Евгений Владиславович дважды перечитал подготовленную речь. Взглянул на спавшего на кушетке, разрумянившегося во сне, прапорщика:
— Всю ночь работали?
Она кивнула:
— Пусть Игнат поспит. Умаялся парнишка…
Он задумчиво поглядел на нее:
— А ты? Ты знаешь, что своей речью всех депутатов против себя настроишь сразу? Со скандала хочешь начать политическую деятельность? Я бы не советовал. Многие тебя убрать захотят.
Она твердо поглядела ему в глаза:
— Я не имею права поступить иначе. Мужики меня презирать будут, если я славословить стану тех, кто их втаптывает. На мое простое устранение политики пусть не рассчитывают. Мою чувствительность на опасность вы знаете. Потребуется, с охраной ходить буду. Вас попрошу мужиков у Огарева или Андриевича откомандировать, проверенных боями, но говорить правду я буду! Не для того я согласилась депутатом стать, чтобы лишь согласно кивать вместе со всеми. Я буду защищать армию от политиков!
Бредин тяжело вздохнул:
— Иного я не ожидал. После завтрашнего выступления твое сердце мишенью станет, но я найду способ уберечь тебя. Сегодня же свяжусь с Огаревым и попрошу прислать шесть человек: трое его ребят и трое от Андриевича.

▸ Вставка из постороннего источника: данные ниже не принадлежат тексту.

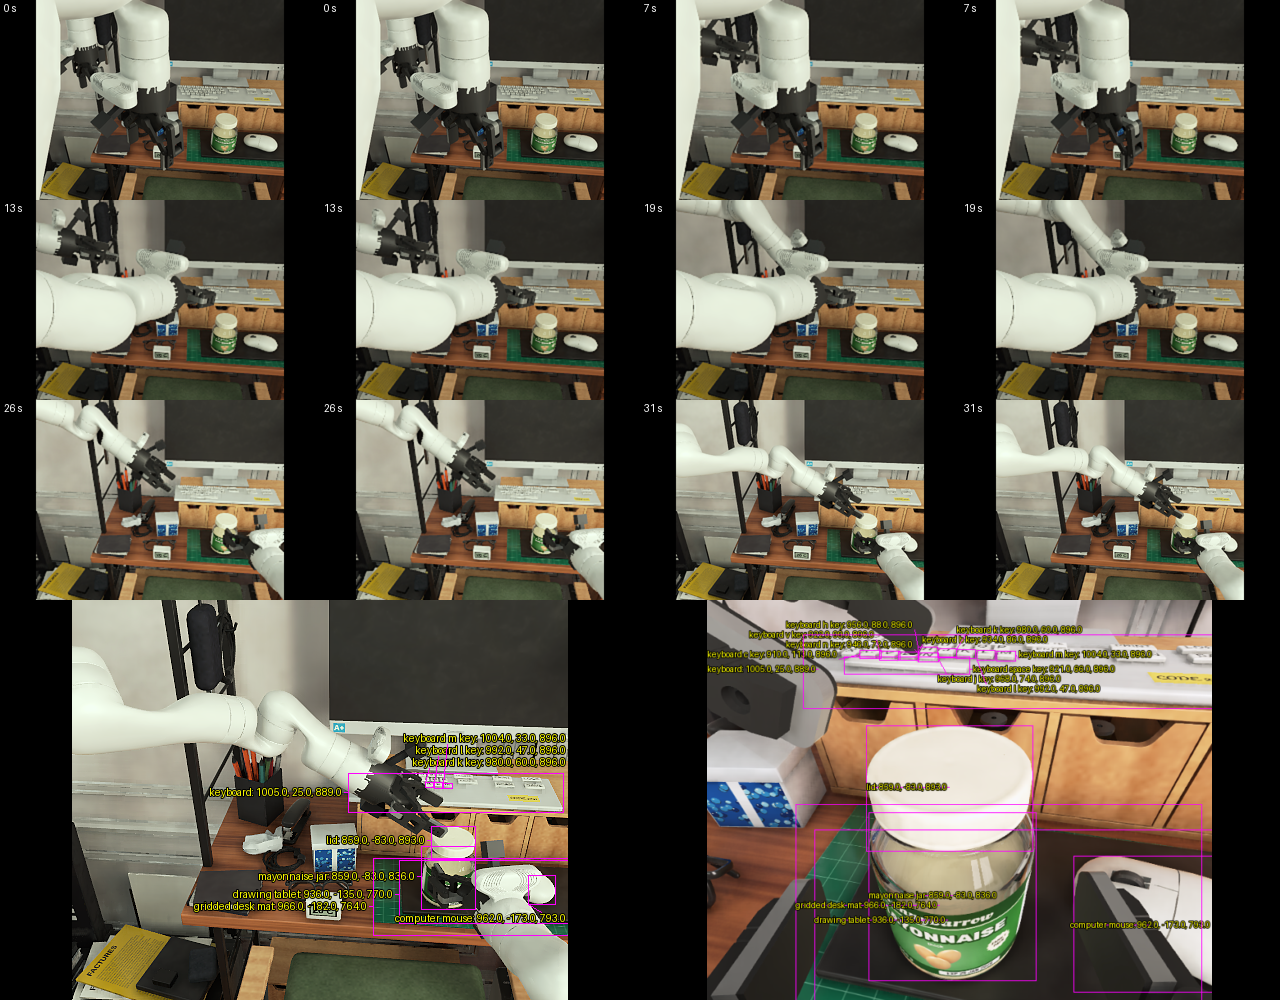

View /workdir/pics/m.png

Марина удивленно спросила:
— Чего это вы обязанности на полковников пополам разделили? Я с ними лишь вчера говорила, потерь, как они сказали, нет.
Он откровенно ответил:
— Боюсь подерутся!
И рассказал о том, что однажды случилось под Бамутом. Бедная Маринка, чтоб не расхохотаться, вынуждена была укусить себя за палец. Из ее глаз текли слезы, а лицо подергивалось:
— Ай да полковники!
В палату постучали. Бредин с Мариной переглянулись. Вошли три женщины в строгих костюмах. Одна оказалась представителем от прессы, другая от телевидения, третья от радиовещания. Все три явились договариваться о времени проведения пресс-конференции. Представительница телевидения заметила выглядывающие из-под халата бинты:
— Вы ранены? Может стоит перенести встречу, когда вы поправитесь? Все же будет прямая трансляция по телевидению и радио.